Parametric and Semi-Parametric Bootstrap-Based Confidence Intervals for Robust Linear Mixed Models

Authors

  • Fabio Mason
    Faculty of Psychology and Educational Sciences, University of Geneva, Geneva, Switzerland
  • Eva Cantoni
    Research Center for Statistics and Geneva School of Economics and Management, University of Geneva, Geneva, Switzerland
  • Paolo Ghisletta
    Faculty of Psychology and Educational Sciences, University of Geneva, Geneva, Switzerland; Swiss National Centre of Competence in Research LIVES, University of Geneva, Geneva, Switzerland; Faculty of Psychology, UniDistance Suisse, Brig, Switzerland

Abstract

The linear mixed model (LMM) is a popular statistical model for the analysis of longitudinal data. However, the robust estimation of and inferential conclusions for the LMM in the presence of outliers (i.e., observations with very low probability of occurrence under Normality) is not part of mainstream longitudinal data analysis. In this work, we compared the coverage rates of confidence intervals (CIs) based on two bootstrap methods, applied to three robust estimation methods.

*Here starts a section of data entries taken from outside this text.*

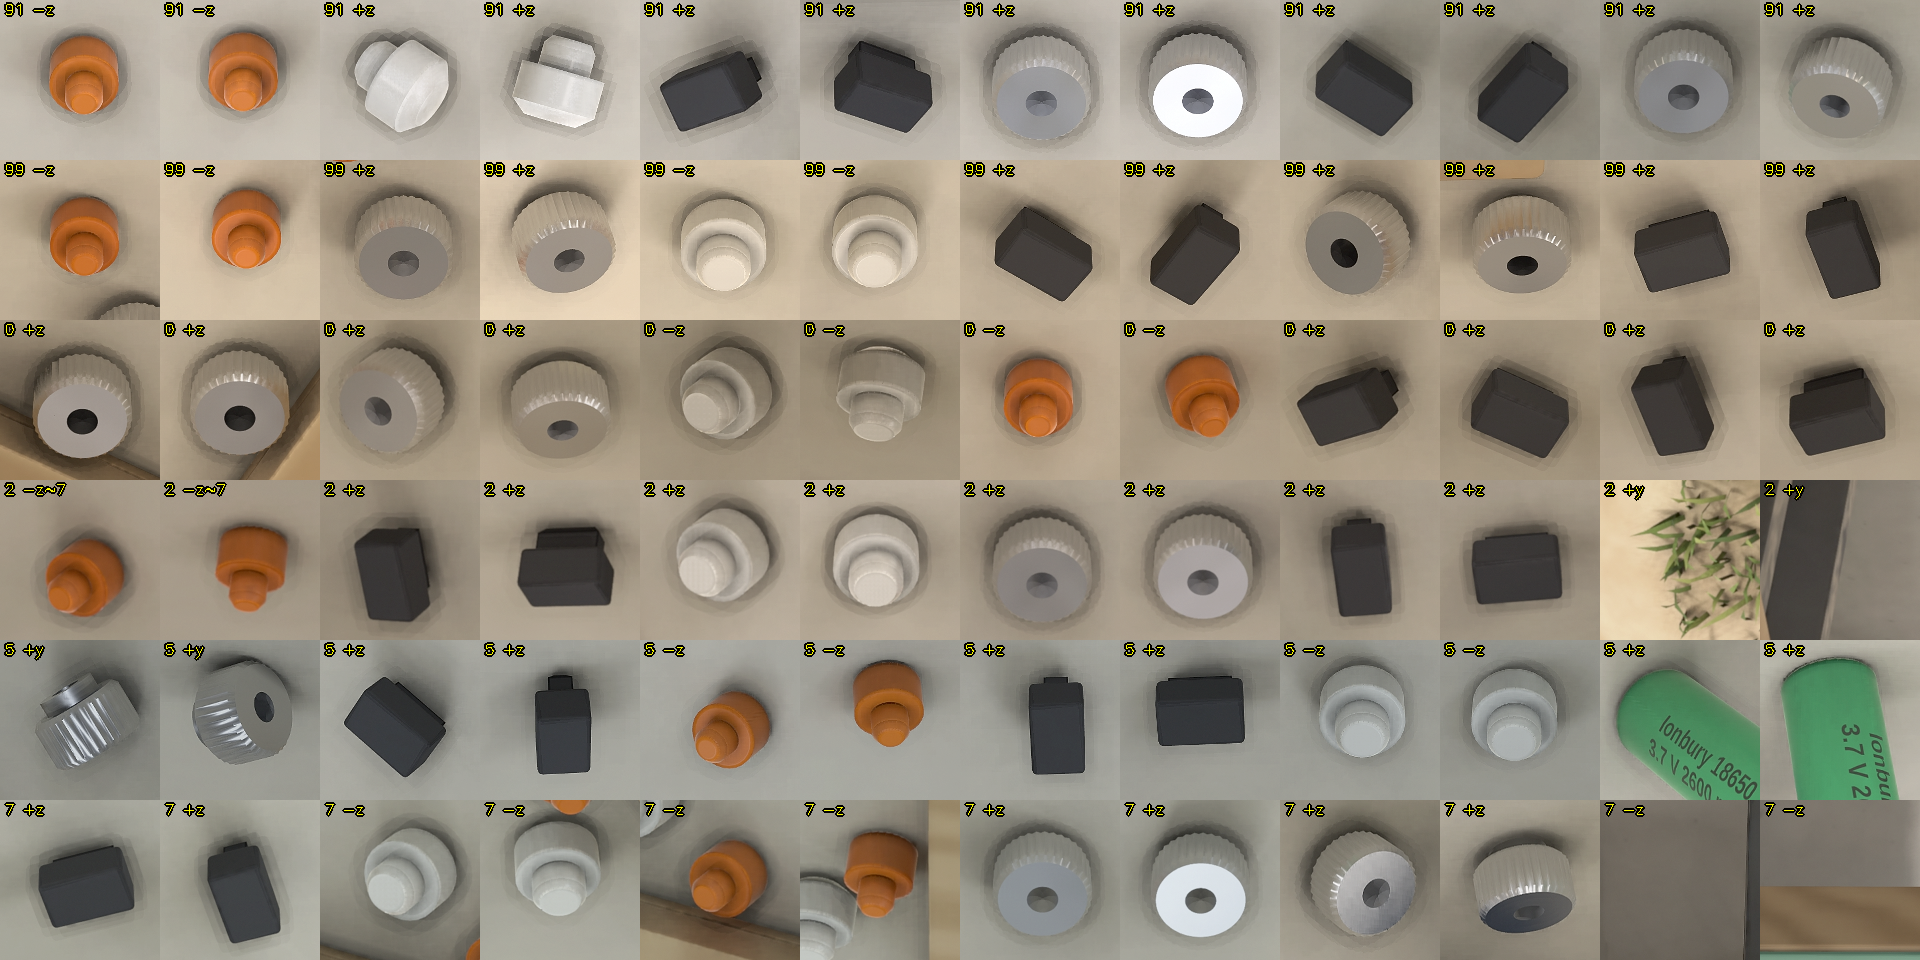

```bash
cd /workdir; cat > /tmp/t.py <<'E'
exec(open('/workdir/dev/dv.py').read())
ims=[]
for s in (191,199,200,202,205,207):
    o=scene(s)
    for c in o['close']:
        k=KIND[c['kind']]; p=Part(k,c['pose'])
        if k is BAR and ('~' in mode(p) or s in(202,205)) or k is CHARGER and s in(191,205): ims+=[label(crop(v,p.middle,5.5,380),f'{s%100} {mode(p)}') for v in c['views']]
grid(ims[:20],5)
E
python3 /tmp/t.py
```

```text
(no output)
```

We carried out a simulation experiment to compare CIs under three different conditions: data 1) without contamination, 2) contaminated by within-, or 3) between-participant outliers. Results showed that the semi-parametric bootstrap associated to the composite tau-estimator leads to valid inferential decisions with both uncontaminated and contaminated data. This being the most comprehensive study of CIs applied to robust estimators of the LMM, we provide fully commented R code for all methods applied to a popular example.